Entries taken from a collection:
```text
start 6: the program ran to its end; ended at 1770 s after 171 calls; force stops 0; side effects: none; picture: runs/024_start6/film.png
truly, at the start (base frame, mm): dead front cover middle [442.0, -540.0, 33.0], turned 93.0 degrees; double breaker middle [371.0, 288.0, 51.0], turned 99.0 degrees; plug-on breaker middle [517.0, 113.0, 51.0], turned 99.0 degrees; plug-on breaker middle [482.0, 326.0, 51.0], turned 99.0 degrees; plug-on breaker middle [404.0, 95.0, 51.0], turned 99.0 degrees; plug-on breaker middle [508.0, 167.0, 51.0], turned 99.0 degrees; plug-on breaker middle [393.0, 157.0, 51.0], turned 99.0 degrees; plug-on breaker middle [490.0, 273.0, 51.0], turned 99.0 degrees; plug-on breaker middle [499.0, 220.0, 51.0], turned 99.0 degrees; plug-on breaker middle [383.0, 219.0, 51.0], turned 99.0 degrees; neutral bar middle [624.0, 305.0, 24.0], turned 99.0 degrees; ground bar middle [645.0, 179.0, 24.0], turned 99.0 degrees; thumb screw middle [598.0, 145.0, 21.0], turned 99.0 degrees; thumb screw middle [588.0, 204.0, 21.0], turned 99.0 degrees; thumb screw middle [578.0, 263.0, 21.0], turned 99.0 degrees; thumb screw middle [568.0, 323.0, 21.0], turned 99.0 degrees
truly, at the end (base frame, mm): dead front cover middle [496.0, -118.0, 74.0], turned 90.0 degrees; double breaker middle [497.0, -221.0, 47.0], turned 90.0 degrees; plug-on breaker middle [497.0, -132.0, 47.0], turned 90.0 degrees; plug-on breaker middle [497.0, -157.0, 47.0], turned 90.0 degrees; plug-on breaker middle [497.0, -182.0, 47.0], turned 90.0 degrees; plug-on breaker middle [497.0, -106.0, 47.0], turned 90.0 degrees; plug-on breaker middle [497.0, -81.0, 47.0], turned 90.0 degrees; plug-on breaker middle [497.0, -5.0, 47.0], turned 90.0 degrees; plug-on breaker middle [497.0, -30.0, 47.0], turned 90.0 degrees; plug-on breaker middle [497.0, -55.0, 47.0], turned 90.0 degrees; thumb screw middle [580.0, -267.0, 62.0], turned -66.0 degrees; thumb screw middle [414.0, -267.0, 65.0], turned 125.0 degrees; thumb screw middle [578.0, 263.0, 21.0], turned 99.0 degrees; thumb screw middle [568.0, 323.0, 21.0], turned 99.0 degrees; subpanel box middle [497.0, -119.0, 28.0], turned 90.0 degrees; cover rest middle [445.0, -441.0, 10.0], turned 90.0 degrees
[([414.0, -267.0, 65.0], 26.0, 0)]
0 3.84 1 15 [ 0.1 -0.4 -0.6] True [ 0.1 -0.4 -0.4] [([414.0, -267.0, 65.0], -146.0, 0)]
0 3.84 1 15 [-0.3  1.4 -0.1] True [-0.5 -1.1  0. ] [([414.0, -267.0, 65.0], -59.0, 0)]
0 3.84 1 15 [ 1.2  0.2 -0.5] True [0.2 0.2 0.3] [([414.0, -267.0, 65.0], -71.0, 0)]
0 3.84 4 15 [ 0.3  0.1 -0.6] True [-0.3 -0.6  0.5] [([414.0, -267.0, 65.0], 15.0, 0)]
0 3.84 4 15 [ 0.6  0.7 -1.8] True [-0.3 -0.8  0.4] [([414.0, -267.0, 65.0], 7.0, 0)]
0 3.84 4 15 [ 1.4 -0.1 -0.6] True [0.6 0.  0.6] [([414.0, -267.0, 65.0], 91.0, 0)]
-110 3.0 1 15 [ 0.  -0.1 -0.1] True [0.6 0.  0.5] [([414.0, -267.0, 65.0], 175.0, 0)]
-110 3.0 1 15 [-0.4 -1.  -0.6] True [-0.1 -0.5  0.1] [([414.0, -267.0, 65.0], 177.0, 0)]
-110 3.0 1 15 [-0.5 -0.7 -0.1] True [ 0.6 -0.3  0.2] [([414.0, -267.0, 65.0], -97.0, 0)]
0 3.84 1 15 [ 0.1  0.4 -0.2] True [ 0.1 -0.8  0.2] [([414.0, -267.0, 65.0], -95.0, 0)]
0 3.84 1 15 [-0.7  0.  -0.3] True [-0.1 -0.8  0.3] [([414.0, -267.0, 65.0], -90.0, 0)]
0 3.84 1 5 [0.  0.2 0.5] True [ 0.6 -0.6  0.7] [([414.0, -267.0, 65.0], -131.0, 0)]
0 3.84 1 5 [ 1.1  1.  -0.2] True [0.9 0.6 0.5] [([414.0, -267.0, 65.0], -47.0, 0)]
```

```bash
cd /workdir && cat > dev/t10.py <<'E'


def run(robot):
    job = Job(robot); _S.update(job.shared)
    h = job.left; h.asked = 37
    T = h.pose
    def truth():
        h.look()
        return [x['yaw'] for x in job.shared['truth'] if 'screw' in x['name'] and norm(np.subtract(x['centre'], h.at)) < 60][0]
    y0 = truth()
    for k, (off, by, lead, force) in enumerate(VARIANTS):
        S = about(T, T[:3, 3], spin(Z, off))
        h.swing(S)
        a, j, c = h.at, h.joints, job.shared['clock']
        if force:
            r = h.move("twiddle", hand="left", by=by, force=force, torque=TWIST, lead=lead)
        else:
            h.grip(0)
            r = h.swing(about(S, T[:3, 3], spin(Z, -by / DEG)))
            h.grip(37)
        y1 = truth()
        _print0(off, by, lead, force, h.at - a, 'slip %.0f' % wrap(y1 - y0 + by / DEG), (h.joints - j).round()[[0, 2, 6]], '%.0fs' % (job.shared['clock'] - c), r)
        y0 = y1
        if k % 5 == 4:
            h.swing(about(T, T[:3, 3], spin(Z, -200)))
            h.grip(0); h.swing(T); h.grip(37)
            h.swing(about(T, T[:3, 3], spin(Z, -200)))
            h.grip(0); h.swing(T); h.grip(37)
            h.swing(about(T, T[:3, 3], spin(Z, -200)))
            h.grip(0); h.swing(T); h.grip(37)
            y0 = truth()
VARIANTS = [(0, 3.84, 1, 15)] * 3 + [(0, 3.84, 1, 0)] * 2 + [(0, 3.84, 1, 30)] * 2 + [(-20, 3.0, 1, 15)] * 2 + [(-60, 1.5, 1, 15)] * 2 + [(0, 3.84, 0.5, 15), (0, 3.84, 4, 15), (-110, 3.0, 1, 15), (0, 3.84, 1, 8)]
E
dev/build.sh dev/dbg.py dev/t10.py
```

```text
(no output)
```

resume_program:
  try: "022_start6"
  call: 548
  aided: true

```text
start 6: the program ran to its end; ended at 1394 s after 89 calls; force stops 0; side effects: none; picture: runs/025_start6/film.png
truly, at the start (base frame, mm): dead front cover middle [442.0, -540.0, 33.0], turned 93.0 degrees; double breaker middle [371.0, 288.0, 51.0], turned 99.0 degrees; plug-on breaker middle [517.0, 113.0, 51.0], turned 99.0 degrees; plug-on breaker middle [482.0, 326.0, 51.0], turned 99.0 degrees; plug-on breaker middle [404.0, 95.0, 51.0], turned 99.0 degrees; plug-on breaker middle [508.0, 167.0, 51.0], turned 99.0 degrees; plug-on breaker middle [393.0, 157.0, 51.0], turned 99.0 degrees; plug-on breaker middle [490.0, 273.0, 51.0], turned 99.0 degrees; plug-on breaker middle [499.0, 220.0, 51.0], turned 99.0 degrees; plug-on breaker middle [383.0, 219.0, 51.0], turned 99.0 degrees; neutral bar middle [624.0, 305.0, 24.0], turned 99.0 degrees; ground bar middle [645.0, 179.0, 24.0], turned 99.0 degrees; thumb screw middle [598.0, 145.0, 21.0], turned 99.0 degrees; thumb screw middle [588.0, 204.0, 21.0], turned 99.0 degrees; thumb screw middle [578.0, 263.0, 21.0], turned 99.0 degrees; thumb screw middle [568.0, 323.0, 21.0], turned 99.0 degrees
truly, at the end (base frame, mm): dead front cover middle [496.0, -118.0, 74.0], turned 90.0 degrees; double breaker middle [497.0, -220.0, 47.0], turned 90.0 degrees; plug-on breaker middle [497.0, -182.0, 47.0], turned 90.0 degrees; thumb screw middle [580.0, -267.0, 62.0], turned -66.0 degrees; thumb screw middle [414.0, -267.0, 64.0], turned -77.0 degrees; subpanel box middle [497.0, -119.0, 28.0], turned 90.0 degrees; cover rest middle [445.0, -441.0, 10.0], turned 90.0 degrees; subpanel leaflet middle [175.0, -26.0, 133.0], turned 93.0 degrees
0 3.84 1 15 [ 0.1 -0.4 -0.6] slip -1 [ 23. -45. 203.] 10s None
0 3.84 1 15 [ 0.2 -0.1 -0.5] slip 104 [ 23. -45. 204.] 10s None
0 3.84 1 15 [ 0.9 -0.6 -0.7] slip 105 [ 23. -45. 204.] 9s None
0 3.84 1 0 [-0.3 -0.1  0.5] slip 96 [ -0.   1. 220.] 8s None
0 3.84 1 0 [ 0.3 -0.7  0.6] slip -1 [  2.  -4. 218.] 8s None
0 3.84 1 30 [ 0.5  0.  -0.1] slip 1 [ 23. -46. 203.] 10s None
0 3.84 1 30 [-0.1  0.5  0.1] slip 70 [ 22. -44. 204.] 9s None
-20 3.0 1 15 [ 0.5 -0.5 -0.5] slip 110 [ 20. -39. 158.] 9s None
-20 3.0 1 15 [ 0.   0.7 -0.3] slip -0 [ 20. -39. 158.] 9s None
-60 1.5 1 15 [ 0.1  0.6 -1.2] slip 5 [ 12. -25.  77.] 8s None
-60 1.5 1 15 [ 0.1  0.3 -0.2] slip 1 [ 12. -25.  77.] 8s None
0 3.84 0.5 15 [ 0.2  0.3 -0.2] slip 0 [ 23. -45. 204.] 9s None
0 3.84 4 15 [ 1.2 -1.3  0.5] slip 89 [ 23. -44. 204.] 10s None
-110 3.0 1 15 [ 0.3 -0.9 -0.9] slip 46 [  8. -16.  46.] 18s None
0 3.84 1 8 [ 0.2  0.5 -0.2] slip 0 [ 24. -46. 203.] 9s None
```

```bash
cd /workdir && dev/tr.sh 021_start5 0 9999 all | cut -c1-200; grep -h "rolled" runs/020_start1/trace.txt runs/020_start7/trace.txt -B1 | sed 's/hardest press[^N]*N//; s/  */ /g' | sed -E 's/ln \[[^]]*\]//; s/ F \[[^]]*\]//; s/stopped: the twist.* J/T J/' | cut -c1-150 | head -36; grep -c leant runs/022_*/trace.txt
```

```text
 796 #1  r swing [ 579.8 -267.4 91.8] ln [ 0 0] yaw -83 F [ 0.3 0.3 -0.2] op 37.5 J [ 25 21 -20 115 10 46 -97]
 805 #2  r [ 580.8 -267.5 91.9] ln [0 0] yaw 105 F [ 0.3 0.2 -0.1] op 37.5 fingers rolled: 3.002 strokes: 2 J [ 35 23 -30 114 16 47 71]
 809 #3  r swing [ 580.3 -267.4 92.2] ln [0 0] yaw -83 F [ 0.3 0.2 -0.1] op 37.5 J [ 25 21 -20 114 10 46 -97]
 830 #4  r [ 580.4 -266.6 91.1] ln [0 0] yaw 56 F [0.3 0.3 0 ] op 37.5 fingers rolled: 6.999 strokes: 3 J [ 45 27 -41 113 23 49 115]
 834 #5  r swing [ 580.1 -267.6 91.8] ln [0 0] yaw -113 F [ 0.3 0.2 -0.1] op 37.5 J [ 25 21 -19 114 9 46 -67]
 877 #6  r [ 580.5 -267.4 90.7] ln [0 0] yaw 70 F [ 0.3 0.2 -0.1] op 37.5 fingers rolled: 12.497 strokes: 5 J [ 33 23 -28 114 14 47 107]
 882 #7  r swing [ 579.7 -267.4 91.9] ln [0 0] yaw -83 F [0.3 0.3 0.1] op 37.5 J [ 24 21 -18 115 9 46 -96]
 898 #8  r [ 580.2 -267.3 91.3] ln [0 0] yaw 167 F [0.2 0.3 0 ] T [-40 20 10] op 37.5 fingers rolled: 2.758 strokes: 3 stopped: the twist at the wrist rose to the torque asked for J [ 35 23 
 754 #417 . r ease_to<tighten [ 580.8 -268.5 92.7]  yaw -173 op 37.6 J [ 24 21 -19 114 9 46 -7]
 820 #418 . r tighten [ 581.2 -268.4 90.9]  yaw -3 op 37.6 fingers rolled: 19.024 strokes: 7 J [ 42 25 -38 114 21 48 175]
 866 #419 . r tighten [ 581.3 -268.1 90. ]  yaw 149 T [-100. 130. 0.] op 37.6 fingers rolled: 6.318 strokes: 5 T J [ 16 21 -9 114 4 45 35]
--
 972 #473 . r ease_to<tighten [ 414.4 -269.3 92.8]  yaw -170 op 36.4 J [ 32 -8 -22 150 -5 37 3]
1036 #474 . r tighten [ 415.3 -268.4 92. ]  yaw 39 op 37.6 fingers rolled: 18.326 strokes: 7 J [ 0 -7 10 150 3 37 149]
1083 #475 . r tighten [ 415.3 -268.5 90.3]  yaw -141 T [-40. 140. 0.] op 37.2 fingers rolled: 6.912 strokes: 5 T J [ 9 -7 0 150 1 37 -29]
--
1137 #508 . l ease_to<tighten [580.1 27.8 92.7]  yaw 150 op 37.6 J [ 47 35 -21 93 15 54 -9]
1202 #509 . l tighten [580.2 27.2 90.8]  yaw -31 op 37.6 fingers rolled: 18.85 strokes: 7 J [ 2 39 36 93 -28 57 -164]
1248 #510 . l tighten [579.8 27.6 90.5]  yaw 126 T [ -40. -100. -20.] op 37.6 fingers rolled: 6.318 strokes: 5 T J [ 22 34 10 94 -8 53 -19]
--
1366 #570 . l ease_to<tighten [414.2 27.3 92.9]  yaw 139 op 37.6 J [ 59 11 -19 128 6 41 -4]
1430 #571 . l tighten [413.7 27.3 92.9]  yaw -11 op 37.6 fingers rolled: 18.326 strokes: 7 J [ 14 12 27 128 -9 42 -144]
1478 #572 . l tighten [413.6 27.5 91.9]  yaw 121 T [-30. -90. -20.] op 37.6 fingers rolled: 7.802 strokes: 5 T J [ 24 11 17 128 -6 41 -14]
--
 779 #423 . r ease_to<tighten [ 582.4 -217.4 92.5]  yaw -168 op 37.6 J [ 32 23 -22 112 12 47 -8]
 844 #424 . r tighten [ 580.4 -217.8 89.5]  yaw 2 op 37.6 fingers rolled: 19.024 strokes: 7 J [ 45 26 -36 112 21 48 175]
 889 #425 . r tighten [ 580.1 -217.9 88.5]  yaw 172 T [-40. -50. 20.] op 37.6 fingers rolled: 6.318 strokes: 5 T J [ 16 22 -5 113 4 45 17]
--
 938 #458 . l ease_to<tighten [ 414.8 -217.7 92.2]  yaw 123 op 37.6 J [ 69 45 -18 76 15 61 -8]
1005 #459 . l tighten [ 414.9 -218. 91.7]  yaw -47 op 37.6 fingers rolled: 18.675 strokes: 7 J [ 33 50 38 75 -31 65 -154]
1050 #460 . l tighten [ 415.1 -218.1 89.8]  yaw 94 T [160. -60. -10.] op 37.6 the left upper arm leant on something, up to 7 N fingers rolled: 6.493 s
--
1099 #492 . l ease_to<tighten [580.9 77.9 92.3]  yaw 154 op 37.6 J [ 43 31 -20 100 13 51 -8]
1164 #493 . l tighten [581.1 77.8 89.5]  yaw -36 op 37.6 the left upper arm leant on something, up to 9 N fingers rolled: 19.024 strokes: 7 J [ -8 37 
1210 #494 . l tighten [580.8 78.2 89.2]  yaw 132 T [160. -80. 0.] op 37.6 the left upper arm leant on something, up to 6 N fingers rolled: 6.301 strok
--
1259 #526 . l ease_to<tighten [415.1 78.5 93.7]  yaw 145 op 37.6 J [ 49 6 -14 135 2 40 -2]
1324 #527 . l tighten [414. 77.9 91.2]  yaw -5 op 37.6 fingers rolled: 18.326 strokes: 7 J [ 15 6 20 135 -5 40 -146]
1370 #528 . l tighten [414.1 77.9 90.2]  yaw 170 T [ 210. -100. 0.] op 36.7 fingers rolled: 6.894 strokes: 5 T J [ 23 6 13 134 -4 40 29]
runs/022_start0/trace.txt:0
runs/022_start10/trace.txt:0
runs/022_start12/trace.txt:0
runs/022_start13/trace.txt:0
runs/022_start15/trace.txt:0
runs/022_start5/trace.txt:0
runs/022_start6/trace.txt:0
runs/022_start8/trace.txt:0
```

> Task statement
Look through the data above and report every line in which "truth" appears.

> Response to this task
    def truth():
        return [x['yaw'] for x in job.shared['truth'] if 'screw' in x['name'] and norm(np.subtract(x['centre'], h.at)) < 60][0]
    y0 = truth()
        y1 = truth()
            y0 = truth()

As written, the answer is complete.